We leaped to our feet. This time we were ordered to jog through the dark tunnels. I ended up at the end of the line and often found myself just barely able to keep up with the gray-clad back retreating in front of me. The tunnel was not lit and I worried about tripping over something or making a wrong turn where the tunnel opened up and divided into two, sometimes in three directions. Again, my claustrophobic fears gnawed at the back of my mind: keep up, keep up, keep up with the crowd. Because I was so focused on keeping up, when we arrived in the gas mask chamber, I realized that I had paid no attention to how we had got there and had no idea how to get out of the labyrinth if I needed to.
In this room there were burlap bags laid out on the table. We were ordered to wait for the order to open the bags as we listened to a long drawn-out explanation. When the order was finally given, we each opened our bags and removed an authentic Soviet rubber gas mask. Our sergeant delivered yet another long drawn out explanation on how to disinfect our gas masks using a cotton pad dabbed in rubbing alcohol. He belabored every detail, emphasizing each point, as though he were addressing a pack of idiots, which to him, obviously, we were. Then, we were ordered to clean the gas masks ourselves. He paced around the room as we rubbed our cotton swabs inside the gas masks, pausing only to shout at someone, humiliate them, or insult them on their stupidity.
Once we were finished with this task, we were ordered to put on our gas masks.

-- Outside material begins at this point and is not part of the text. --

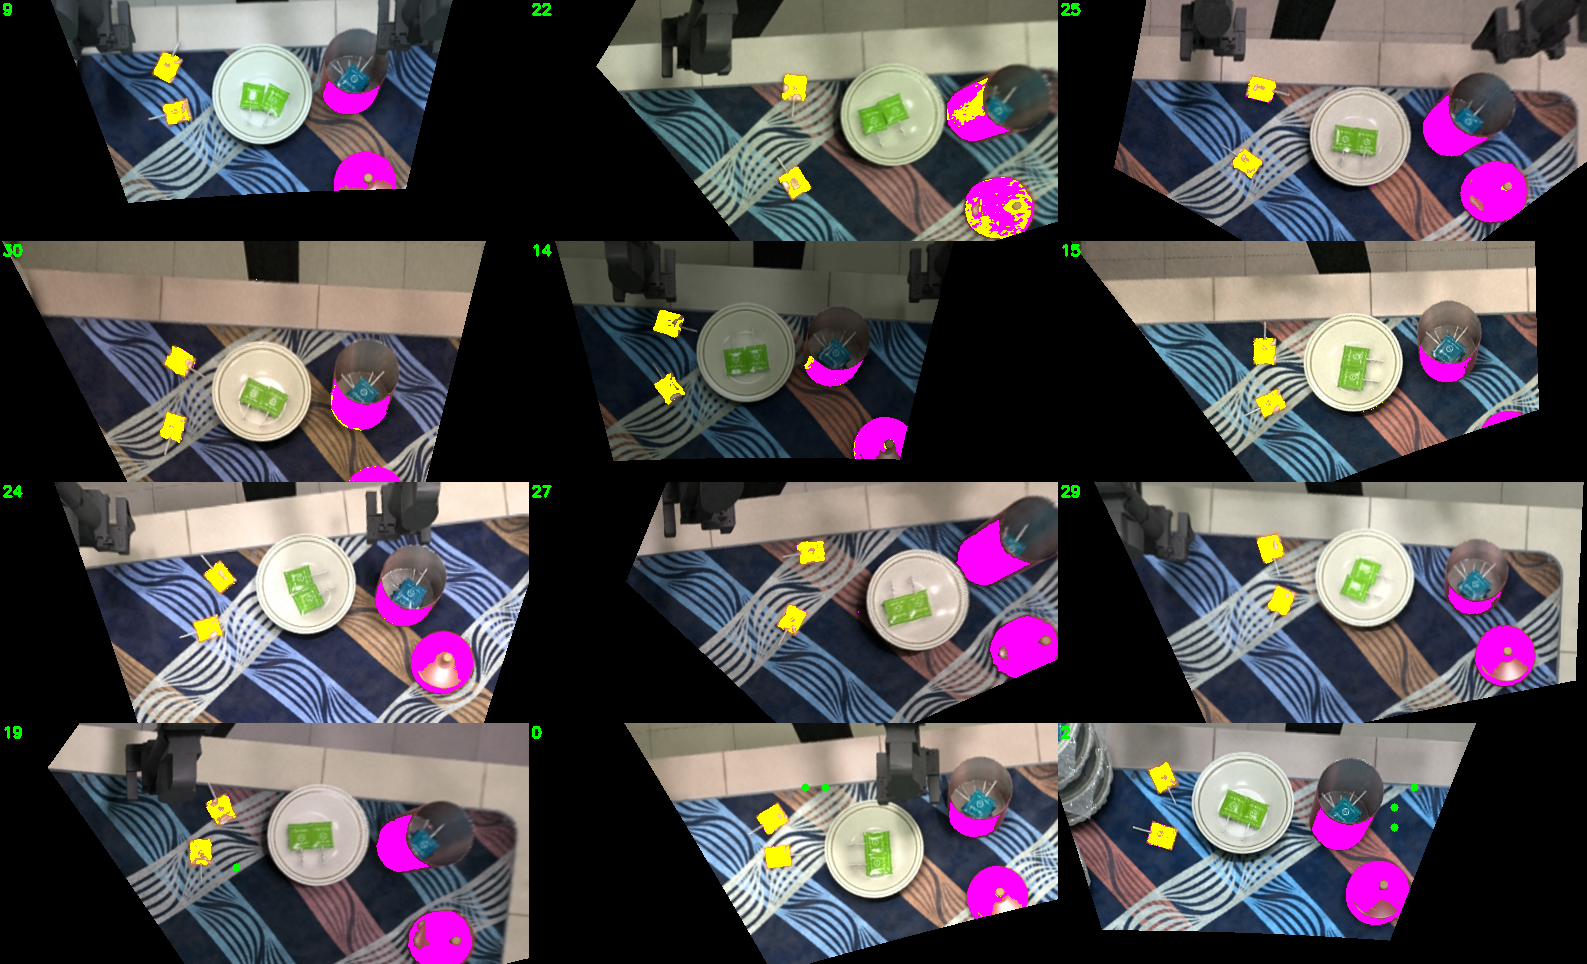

With the gas masks pressed firmly to our faces, we endured another long speech on how the enemy, the evil capitalist West, intends to invade the great Soviet Union with gas attacks and how we had to be prepared.
Wearing the gas masks, we were ordered to run, again, through the dark tunnels of the concrete bunker. After about fifteen minutes of running, with our gas masks fogged over, gagging for breath, we returned to the room for more training.
“You!” the sergeant barked at a young man standing in the line-up.
The young man raised his finger and tapped his chest as if to say, “Who me?”
“You!” the sergeant screamed even louder, his face red and hot with rage.
The young man stood at attention.
“Step forward!” the sergeant barked.
The young man took a step forward.
“How dare you have a hard-on during so serious an exercise!”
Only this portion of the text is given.